La véritable consistance de la consultation est ailleurs :  dans la façon dont les échanges auront permis (ou non) d’intégrer des aménagements/améliorations du projet de l’employeur attendus par les salariés.

Cela suppose, dans un préalable qui est loin d’être toujours observé, la volonté de tous les acteurs et les postures qui en découlent, de donner un véritable contenu à la consultation, avec la capacité de travail qui l’accompagne et surtout celle de jouer pleinement son rôle tout en acceptant la légitimité de celui de l’autre.

Mais si la qualité des consultations a pu longtemps être polluée par une posture d’opposition des élus, assez largement cultivée par les organisations syndicales, la réforme du CSE, en parallèle de la perte d’influence des syndicats et de l’engagement des salariés, a abouti dans de nombreux cas à des instances certes moins chahutées, mais en revanche davantage réduites à de simples chambres d’enregistrement et avec toujours aussi peu d’influence sur les projets de l’entreprise.

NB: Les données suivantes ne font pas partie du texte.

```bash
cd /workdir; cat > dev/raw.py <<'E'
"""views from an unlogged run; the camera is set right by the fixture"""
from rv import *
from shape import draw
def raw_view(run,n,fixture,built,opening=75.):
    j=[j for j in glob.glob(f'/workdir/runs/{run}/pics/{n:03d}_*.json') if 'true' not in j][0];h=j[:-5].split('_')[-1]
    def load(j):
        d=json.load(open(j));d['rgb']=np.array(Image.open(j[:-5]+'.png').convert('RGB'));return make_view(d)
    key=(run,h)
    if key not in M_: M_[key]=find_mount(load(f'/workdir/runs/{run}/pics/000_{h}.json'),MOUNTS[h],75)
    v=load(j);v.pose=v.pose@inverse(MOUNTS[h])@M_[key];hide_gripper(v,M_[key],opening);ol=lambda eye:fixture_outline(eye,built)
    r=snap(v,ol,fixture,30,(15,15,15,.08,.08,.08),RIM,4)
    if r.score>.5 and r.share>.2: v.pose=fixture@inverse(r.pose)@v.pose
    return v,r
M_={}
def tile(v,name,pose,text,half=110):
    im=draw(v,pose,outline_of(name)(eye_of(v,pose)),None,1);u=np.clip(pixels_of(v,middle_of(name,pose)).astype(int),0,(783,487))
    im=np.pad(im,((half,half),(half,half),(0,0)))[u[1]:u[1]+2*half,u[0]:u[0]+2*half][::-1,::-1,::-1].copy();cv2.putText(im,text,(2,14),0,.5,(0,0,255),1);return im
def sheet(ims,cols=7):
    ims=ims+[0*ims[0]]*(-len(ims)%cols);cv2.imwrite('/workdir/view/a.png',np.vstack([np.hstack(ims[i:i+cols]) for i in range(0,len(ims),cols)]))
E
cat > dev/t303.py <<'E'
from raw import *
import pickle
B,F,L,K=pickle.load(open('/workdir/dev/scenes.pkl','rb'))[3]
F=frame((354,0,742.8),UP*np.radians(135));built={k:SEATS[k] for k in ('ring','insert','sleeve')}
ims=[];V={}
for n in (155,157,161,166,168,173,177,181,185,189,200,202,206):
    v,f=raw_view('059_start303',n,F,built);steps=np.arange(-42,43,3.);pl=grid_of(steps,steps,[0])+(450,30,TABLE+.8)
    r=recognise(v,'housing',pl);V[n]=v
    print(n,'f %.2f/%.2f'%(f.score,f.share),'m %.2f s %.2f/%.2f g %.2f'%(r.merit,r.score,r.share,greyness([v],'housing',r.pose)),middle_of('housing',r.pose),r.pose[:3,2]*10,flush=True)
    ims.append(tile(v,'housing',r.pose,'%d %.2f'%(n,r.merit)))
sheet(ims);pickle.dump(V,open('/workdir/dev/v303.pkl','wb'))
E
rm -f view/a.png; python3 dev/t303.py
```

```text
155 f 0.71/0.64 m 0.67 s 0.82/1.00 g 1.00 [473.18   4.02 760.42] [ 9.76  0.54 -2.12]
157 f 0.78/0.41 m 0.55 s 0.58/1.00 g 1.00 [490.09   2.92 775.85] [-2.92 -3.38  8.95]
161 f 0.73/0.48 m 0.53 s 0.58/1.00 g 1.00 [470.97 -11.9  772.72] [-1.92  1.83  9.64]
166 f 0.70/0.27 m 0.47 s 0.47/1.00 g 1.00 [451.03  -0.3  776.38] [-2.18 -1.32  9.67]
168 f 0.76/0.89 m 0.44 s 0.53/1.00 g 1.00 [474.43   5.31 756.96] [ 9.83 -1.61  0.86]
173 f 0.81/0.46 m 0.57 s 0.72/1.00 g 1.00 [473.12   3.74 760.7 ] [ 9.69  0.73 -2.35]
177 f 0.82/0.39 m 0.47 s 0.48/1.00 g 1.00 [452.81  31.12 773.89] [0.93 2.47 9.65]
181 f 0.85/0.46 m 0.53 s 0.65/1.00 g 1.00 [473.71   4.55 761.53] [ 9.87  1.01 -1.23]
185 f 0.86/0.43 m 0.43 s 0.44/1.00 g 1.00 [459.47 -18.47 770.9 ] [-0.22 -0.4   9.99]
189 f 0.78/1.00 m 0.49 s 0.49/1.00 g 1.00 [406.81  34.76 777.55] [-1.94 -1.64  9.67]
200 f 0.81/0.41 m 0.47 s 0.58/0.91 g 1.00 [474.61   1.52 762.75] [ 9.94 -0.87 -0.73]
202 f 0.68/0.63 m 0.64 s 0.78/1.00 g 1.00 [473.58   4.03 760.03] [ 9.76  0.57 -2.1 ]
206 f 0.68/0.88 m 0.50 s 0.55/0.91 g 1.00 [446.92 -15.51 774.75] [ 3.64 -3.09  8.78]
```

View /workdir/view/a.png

Cette tendance se nourrit de la confusion, plus ou moins volontaire, notamment de la part des employeurs, entre le devoir d’information, préalable indispensable mais non suffisant, et celui de la consultation elle-même. La profusion et la transparence affichée des informations partagées avec lesquelles les directions « expliquent » ce qu’elles font et pourquoi elles le font, leur permet souvent de valoriser tout le respect qu’elles ont ainsi des prérogatives du CSE, tout en leur permettant de consacrer d’autant moins de temps et d’énergie aux échanges qui pourraient conduire à « discuter » sur le fond des projets. Beaucoup d’élus et notamment les moins expérimentés, s’en contentent eux-mêmes, considérant plutôt la bonne volonté de l’employeur que la perte d’utilité que leur véritable mission devrait leur permettre de jouer.

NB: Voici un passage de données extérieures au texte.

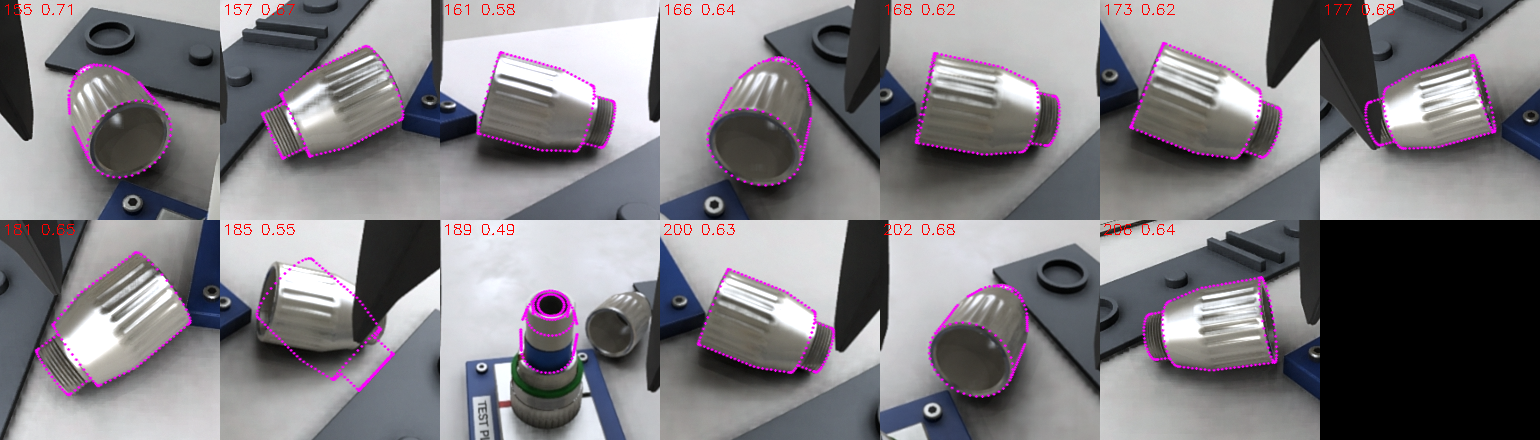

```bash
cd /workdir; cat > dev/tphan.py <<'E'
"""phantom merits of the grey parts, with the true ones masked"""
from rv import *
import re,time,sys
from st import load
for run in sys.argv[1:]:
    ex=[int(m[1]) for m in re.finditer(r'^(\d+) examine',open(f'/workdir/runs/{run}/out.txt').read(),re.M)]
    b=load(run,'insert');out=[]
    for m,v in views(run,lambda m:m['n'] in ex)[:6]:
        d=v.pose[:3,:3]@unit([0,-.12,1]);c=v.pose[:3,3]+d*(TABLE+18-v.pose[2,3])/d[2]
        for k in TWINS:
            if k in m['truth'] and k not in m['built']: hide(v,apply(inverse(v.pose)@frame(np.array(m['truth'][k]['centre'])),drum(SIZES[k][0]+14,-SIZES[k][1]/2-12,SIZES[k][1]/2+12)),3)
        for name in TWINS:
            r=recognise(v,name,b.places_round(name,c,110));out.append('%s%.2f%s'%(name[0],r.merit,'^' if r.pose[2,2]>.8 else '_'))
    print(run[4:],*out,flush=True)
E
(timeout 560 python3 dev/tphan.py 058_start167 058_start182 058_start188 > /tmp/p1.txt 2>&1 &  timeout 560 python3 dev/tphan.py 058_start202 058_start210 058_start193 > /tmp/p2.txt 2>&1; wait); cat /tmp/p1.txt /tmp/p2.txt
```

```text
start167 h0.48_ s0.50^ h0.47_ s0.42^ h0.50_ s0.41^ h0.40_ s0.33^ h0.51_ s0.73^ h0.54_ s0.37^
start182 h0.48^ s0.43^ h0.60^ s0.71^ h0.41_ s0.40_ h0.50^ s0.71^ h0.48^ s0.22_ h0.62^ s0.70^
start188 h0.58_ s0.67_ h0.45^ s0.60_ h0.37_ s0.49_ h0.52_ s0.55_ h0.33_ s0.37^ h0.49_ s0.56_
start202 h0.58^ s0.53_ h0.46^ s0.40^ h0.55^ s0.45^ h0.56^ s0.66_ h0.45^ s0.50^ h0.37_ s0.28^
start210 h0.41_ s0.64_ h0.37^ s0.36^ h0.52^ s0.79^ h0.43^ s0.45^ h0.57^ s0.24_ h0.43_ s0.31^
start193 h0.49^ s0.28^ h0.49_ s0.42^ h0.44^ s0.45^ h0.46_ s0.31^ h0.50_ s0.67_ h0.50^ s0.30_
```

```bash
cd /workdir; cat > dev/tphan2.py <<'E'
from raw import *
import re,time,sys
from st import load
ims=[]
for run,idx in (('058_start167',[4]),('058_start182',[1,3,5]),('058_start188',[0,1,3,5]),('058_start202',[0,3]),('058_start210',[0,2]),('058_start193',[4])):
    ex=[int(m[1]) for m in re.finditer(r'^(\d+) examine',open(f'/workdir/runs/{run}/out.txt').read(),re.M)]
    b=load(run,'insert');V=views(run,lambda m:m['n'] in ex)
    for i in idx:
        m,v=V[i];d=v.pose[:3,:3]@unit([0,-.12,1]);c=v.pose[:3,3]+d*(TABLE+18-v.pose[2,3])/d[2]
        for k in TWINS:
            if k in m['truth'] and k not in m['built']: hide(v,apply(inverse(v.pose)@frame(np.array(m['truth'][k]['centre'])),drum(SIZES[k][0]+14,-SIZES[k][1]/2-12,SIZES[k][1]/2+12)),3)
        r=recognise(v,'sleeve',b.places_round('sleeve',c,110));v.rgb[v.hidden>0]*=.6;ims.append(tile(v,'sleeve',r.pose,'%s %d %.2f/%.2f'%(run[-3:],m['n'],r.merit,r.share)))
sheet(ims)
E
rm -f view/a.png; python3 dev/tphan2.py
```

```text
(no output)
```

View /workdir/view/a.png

Les principes en sont pourtant simples : l’employeur, de par ses obligations légales et/ou sa propre volonté, peut informer sur des faits (la situation commerciale ou financière) ou des actions mises en place, y compris antérieurement aux échanges avec le CSE, dès lors qu’elles sont sans impact direct sur les conditions de travail et relèvent bien de l’exercice courant de son pouvoir de direction.

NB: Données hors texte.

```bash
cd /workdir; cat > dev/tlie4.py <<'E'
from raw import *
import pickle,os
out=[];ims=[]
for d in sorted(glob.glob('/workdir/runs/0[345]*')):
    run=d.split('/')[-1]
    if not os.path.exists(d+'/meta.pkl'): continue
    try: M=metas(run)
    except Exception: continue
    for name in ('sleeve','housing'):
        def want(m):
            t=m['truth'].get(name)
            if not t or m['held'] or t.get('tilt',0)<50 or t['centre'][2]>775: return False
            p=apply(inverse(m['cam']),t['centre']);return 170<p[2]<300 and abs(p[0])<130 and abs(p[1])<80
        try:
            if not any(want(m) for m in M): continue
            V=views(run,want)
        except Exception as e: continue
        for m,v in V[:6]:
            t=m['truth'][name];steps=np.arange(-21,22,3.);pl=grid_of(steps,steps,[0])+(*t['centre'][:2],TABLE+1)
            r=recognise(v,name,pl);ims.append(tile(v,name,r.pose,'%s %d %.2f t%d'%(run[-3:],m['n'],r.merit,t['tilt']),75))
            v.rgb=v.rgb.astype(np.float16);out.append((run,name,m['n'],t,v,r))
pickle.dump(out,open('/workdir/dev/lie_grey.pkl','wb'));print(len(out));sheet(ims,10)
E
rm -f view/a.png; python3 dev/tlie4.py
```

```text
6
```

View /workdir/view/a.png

Sur les projets à impact, la consultation, elle, pour avoir le moindre sens, est forcément préalable à la décision et plus encore à la mise en œuvre par l’employeur puisque c’est son objet même : elle doit permettre aux élus « d’éclairer la décision de l’employeur », c’est-à-dire potentiellement de l’infléchir, dans le sens des attendus de la collectivité de travail. Et nombreux sont les projets que j’ai pu suivre, impactant l’organisation et/ou l’aménagement ou la durée du travail et qui auraient gagné, pour toutes les parties et sans remettre en cause le pouvoir de direction de l’employeur, à une meilleure évaluation des impacts, une meilleure écoute des attentes, une meilleure prise en compte des conditions d’acceptabilité et donc de condition de réussite.

Certaines déclinaisons du droit, dont les instigateurs ont manifestement eux-mêmes perdu en route le principe et l’ambition première, concourent à entretenir cette confusion. Par exemple sur la formation lorsque les obligations de consultation concernent, non seulement le plan de l’année à venir, qui peut encore effectivement être (ou pas) amendé, mais aussi celui de l’année écoulée, par définition terminé et qui réduit bien le concept de consultation à l’expression d’une appréciation sur ce qui a été fait. Mais dans les deux cas et pour renforcer la parabole de nos amis scandinaves, on dit bien d’ailleurs que le CSE « rend un avis », sur sollicitation de l’employeur, avec pour principal effet de le priver du pouvoir de prétendre que ce dernier n'a pas klaxonné.